Big Brother reconnects with troubled 'Stevie' in vivid documentary
"I just don't know what it is about Stevie, but I love him," says Tonya Gregory, smiling shyly into documentarian Steve James' camera. Gregory, a sweet-natured woman with a severe speech impediment, is speaking of her fiancé, who's loved by almost nobody else: Stevie Fielding, a troubled young man who currently stands accused of a horrifying crime. Even Tonya thinks he's guilty, but stands by him as his downward spiral continues.
"Stevie" is a remarkable and profoundly sad experience — a journey into the life of an abused boy who grew up poor, uneducated and ultimately an abuser in rural Illinois. It's also an examination of one of life's most poignant questions: Are we our brothers' keepers? And it's a deeply personal film for James, who visibly struggles with his feelings of guilt and responsibility.
James, director of the acclaimed 1994 documentary "Hoop Dreams," was a Big Brother to Fielding in the early 1980s, when James was a college student. Stevie was then a preteen, a difficult but often-charming kid shuttled between his stepgrandmother Verna (his mother, Bernice, didn't want him) and foster homes.
Though James vowed to himself and his journal that he would keep in touch with Stevie despite his own move to Chicago, life intervened, and the two lost touch for 10 years.

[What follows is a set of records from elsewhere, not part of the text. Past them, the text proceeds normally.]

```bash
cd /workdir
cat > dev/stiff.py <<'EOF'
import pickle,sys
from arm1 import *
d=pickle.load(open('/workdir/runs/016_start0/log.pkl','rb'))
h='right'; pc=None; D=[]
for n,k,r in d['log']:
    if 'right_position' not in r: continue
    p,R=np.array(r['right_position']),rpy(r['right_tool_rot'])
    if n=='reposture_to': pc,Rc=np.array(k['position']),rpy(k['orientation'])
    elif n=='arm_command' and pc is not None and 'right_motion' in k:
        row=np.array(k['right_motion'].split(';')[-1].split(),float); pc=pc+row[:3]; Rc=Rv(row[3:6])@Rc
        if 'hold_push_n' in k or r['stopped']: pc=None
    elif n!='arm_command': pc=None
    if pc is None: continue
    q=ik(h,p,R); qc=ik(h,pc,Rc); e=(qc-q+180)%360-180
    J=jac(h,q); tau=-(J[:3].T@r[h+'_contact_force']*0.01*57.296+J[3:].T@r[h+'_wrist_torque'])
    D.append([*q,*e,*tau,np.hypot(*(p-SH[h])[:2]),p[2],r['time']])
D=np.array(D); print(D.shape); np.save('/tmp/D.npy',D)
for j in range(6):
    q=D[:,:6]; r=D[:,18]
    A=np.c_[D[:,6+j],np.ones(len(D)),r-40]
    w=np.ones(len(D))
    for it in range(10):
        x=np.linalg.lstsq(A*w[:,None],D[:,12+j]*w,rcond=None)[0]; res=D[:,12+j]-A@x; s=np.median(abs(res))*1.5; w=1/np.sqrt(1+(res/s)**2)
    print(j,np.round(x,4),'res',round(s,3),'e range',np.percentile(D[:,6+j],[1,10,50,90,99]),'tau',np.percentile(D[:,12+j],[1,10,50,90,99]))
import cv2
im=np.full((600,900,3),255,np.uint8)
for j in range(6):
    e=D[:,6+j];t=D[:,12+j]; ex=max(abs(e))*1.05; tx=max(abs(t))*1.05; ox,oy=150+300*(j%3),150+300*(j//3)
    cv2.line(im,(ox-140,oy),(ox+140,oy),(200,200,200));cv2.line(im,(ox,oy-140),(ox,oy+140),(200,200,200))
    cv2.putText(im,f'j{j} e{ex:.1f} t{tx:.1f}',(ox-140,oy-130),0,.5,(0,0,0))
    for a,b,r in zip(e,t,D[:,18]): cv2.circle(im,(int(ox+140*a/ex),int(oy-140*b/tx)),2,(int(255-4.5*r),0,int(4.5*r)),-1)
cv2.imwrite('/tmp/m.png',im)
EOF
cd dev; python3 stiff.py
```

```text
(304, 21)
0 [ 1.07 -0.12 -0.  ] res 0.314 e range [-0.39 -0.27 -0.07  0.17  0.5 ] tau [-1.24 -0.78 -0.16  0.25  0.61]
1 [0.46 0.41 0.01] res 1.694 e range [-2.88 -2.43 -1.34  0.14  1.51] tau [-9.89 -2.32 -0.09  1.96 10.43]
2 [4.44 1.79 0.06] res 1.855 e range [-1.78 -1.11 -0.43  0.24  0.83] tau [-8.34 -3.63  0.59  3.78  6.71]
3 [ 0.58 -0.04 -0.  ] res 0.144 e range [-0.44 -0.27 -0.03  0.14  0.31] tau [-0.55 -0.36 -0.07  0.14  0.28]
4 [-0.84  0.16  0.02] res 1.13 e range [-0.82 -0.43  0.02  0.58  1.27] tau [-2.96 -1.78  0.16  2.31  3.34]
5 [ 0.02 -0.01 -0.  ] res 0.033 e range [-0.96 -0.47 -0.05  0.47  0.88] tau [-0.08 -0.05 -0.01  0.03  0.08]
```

Upon reconnecting with Stevie in 1995, James found a doughy, bitter troublemaker who looked much older than his 24 years. He'd been arrested a dozen times, lived in a filthy trailer and raged against his mother, whom he blamed for everything that had gone wrong in his life.
And upon James' next return in early 1997, Stevie was back in jail and accused of molesting his 8-year-old cousin. There was, it appeared, no happy ending for this story.
"Stevie," while in no way serving as an apology for Fielding (or for James), lets us walk in this family's shoes. We meet Brenda, Stevie's stepsister, who has largely escaped the cycle of abuse but nonetheless watches over Stevie even as he infuriates her. Verna, uncomfortable in front of the camera, expresses love for Stevie but will not acknowledge what he has done. Tonya, who at times seems a beacon of goodness in this often bleak film, stands by Stevie, reiterating her unshakable belief that people can change.
And Bernice, his long-estranged mother, reappears in the family circle, seeking to reconnect with her children but seemingly lacking the emotional warmth to do so.
But this film is about the two Steves at its center, painfully connected by shared history. There's little to like about Fielding, a man determined not to take responsibility for his actions, but "Stevie" shows us how he got that way. (In a heartbreaking scene late in the film, we meet the loving foster parents who might have been able to turn Stevie around, had life worked out differently.) And James opens his heart to the camera, as if making public the vow that he made privately to his journal 12 years ago. He will never forget Stevie, and neither will we.